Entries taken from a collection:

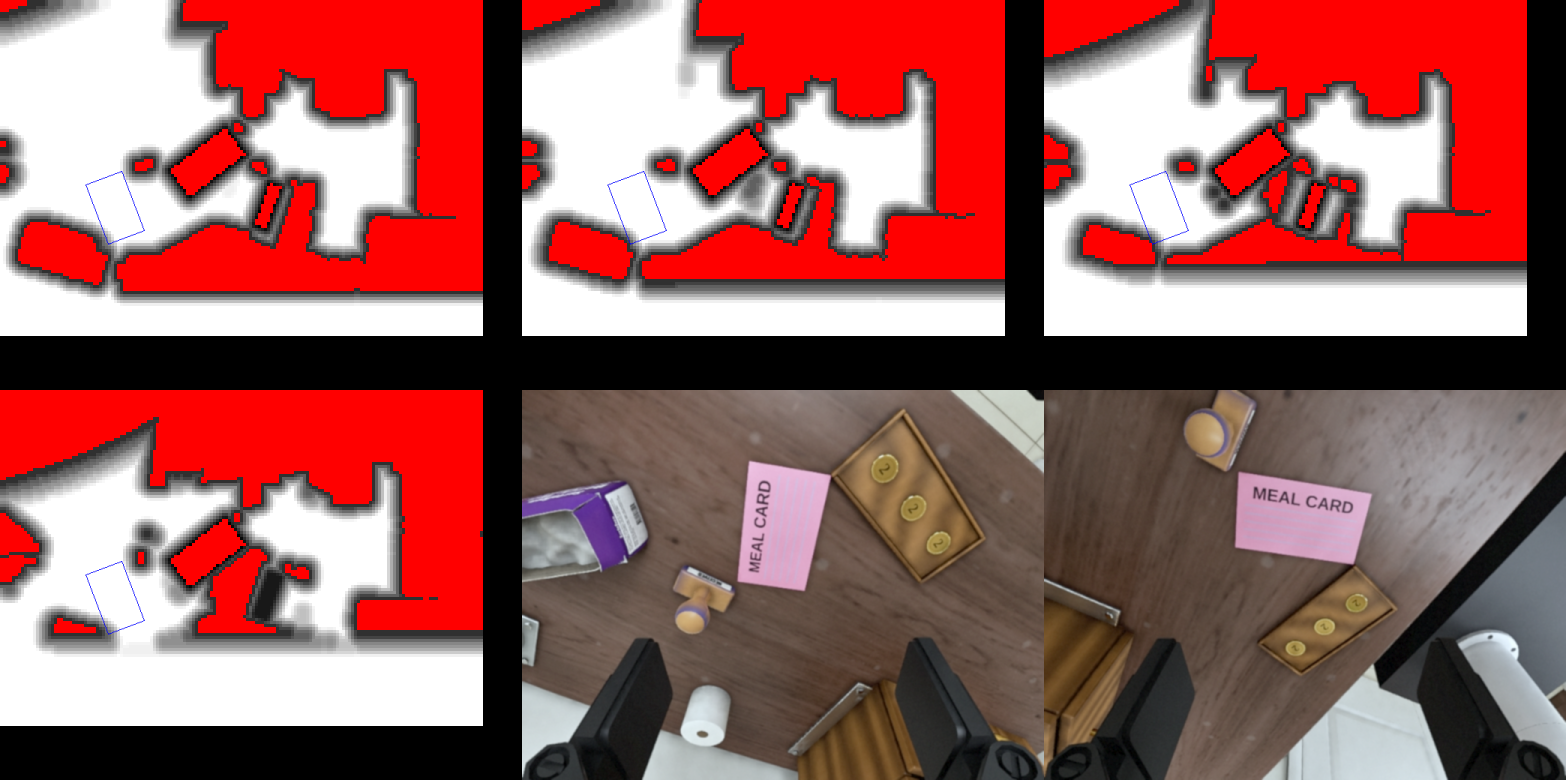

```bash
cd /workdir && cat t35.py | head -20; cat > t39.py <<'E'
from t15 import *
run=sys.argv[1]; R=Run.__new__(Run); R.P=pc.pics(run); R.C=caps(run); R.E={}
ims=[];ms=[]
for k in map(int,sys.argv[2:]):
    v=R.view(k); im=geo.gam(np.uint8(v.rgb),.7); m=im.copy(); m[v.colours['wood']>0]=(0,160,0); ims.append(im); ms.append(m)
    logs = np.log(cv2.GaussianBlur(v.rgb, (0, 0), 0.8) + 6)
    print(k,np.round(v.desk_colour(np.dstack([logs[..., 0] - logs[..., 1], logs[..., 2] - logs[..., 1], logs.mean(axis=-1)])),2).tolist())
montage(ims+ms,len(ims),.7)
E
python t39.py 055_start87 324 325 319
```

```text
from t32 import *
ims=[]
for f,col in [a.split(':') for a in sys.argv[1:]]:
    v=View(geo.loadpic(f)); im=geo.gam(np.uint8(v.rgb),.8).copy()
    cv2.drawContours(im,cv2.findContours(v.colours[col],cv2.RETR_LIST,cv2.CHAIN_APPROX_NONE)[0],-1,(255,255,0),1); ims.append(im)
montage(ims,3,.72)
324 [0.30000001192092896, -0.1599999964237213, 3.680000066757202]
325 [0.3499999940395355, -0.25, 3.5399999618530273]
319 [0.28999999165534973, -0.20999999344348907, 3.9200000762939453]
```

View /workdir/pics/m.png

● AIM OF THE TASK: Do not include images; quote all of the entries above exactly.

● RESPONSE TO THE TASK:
```bash
cd /workdir && cat t35.py | head -20; cat > t39.py <<'E'
from t15 import *
run=sys.argv[1]; R=Run.__new__(Run); R.P=pc.pics(run); R.C=caps(run); R.E={}
ims=[];ms=[]
for k in map(int,sys.argv[2:]):
    v=R.view(k); im=geo.gam(np.uint8(v.rgb),.7); m=im.copy(); m[v.colours['wood']>0]=(0,160,0); ims.append(im); ms.append(m)
    logs = np.log(cv2.GaussianBlur(v.rgb, (0, 0), 0.8) + 6)
    print(k,np.round(v.desk_colour(np.dstack([logs[..., 0] - logs[..., 1], logs[..., 2] - logs[..., 1], logs.mean(axis=-1)])),2).tolist())
montage(ims+ms,len(ims),.7)
E
python t39.py 055_start87 324 325 319
```

```text
from t32 import *
ims=[]
for f,col in [a.split(':') for a in sys.argv[1:]]:
    v=View(geo.loadpic(f)); im=geo.gam(np.uint8(v.rgb),.8).copy()
    cv2.drawContours(im,cv2.findContours(v.colours[col],cv2.RETR_LIST,cv2.CHAIN_APPROX_NONE)[0],-1,(255,255,0),1); ims.append(im)
montage(ims,3,.72)
324 [0.30000001192092896, -0.1599999964237213, 3.680000066757202]
325 [0.3499999940395355, -0.25, 3.5399999618530273]
319 [0.28999999165534973, -0.20999999344348907, 3.9200000762939453]
```

View /workdir/pics/m.png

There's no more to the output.